I went to Friday prayers in Sadr City today. I have to do it at least once every time I’m in Baghdad, if only for purposes of nostalgia. I was at Friday prayers in September 2003 when the call went out that Muqtada al Sadr, an outspoken young cleric, was raising a militia—the Jeish al Mehdi. Then obscure, Sadr would become one of the most important actors of the next eight years.
There was a time when Friday prayers in Sadr City were well attended by journalists and had an air of edginess—it was how you found out what was going on in the streets. These days, if you want to know what the most powerful political party in Iraq is up to, ask one of their MPs.
Most of the former militia leaders incarcerated by the U.S. and Iraqi government have been released in the last two years. The wall that cut off Sadr City from the rest of Baghdad came down about six months ago. The Iraqi soldiers on the cordon at prayers on Friday were at ease. No longer are they there to protect the worshippers from the rest of Baghdad, but simply to protect the worshippers.
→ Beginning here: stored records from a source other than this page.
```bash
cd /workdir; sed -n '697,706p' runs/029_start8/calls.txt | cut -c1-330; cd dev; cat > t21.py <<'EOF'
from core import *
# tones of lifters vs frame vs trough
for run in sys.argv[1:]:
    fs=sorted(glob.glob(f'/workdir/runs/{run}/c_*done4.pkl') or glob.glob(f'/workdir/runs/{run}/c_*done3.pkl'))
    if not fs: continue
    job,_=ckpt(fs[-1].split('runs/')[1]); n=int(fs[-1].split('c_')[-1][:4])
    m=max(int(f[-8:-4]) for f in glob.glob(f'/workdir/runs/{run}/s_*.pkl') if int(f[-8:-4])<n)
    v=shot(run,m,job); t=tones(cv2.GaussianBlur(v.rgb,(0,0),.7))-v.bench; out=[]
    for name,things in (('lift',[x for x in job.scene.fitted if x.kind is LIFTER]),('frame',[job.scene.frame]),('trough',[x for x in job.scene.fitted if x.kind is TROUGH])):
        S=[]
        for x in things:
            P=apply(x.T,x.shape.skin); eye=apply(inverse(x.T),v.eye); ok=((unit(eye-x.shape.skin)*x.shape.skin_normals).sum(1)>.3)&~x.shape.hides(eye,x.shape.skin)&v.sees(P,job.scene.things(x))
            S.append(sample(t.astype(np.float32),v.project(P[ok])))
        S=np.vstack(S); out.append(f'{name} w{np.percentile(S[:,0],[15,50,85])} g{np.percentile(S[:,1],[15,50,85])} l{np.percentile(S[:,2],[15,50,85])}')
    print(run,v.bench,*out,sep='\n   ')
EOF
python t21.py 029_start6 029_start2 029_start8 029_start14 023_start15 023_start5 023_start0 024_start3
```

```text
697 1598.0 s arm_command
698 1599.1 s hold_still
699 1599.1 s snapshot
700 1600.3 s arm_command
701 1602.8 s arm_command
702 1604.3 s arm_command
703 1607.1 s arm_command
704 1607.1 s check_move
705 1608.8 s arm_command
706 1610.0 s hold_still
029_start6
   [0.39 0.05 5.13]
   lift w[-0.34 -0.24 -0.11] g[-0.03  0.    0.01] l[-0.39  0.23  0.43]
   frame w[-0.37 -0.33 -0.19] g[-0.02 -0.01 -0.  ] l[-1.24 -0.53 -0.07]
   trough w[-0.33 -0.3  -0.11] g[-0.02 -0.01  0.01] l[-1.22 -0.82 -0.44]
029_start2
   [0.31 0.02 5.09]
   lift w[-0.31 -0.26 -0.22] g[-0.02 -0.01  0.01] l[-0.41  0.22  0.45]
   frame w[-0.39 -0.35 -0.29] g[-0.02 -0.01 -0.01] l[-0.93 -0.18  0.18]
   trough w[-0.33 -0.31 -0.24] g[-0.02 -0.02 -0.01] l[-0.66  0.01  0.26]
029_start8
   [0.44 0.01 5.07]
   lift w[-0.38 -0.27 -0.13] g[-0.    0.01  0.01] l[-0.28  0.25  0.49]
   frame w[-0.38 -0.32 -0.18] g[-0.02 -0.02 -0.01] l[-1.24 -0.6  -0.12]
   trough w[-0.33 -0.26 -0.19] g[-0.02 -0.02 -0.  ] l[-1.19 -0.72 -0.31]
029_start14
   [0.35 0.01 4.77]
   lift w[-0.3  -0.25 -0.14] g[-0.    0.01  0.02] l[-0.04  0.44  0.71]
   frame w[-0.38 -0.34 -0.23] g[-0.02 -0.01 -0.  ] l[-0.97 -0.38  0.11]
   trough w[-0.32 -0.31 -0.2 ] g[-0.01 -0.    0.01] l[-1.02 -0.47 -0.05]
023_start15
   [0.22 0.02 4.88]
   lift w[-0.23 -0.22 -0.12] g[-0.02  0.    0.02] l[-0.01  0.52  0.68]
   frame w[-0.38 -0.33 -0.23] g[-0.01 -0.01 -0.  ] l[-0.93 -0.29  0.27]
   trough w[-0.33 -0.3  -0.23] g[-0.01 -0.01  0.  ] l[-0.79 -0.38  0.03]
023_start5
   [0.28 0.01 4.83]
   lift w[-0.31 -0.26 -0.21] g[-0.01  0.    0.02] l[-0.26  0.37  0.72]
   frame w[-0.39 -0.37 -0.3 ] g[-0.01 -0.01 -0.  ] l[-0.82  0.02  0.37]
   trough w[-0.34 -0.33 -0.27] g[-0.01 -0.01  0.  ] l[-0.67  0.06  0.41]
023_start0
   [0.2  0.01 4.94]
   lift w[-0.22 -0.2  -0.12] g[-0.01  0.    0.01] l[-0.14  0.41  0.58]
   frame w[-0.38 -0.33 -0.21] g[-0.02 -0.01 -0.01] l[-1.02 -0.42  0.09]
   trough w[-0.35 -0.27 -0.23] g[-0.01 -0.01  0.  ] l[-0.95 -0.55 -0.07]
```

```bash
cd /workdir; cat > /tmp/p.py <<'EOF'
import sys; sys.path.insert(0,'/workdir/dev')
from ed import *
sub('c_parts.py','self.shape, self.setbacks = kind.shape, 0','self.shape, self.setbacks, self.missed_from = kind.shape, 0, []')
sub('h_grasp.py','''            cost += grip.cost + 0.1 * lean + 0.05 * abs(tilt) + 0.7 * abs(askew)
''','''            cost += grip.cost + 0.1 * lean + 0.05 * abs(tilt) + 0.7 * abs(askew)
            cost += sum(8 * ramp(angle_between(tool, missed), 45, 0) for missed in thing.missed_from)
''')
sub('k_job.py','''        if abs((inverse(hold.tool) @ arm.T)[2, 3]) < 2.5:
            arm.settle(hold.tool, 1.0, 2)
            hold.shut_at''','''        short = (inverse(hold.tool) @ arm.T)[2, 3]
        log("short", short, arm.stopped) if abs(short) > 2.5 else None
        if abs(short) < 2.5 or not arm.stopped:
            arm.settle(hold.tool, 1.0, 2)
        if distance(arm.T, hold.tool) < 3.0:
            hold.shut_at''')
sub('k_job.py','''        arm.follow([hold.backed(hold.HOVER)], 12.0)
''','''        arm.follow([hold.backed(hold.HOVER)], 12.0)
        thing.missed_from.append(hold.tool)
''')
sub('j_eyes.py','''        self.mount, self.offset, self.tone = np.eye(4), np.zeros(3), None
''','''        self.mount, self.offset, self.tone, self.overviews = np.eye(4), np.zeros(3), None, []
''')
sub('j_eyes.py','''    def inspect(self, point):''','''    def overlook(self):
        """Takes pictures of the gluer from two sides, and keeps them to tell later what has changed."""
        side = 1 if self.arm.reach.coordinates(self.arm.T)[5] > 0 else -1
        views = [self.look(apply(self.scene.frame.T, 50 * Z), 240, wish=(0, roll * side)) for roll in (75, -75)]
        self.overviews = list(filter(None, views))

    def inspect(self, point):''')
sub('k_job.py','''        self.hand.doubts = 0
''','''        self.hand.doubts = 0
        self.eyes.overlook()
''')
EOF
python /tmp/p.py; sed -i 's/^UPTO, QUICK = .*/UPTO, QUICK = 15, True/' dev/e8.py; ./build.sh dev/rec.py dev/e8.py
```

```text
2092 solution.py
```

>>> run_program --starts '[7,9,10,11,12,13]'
Earlier this month, Sadr City, the target of so many bombings since 2004, was hit again, killing at least 18. The bombings were presumably the work of Sunni extremists still intent on fomenting sectarian violence in Iraq, and a statement from Sadr’s political office was read after the prayers, urging the young men of Sadr City not to take revenge against Sunnis, but it hardly seemed necessary. The Sadrists, for now, have won. Their office in Sadr City, reduced to rubble by U.S. tanks in 2004, is bigger than ever.
There was a time when I was dismissed by other Western correspondents for arguing that Sadr had the largest following of any leader in the Iraq, the most grassroots support, and was perhaps Iraq’s canniest politician. Now, in both of the parliamentary elections since the invasion, Sadr has asserted himself as kingmaker. His party has challenged the oil deals signed by Prime Minister Nouri al Maliki’s government and won concessions, it has led the way in calling for a full withdrawal of U.S. combat troops, which now seems a foregone conclusion. It seems laughable now that Sadr was derided as a nobody by the U.S. in 2003 and targeted for arrest.
These days the posters of his father, Mohammed Sadeq al Sadr, are ubiquitous in Baghdad, and even adorn the Iraqi parliament. The anniversary of Sadeq al Sadr’s death, at the hands of Saddam Hussein’s security forces in 1999, was this month. To look around Baghdad, someone coming here for the first time could be forgiven for thinking Sadeq al Sadr was the president of Iraq.
Chronically neglected by the government, Sadr City, home to a quarter of Baghdad’s population, is still dilapidated and overcrowded, but looking better than before. Now that they are in power, perhaps the biggest challenge for the politicians who pledge allegiance to Sadr is whether they can maintain their popularity, which has until now derived from their claim to speak for the powerless.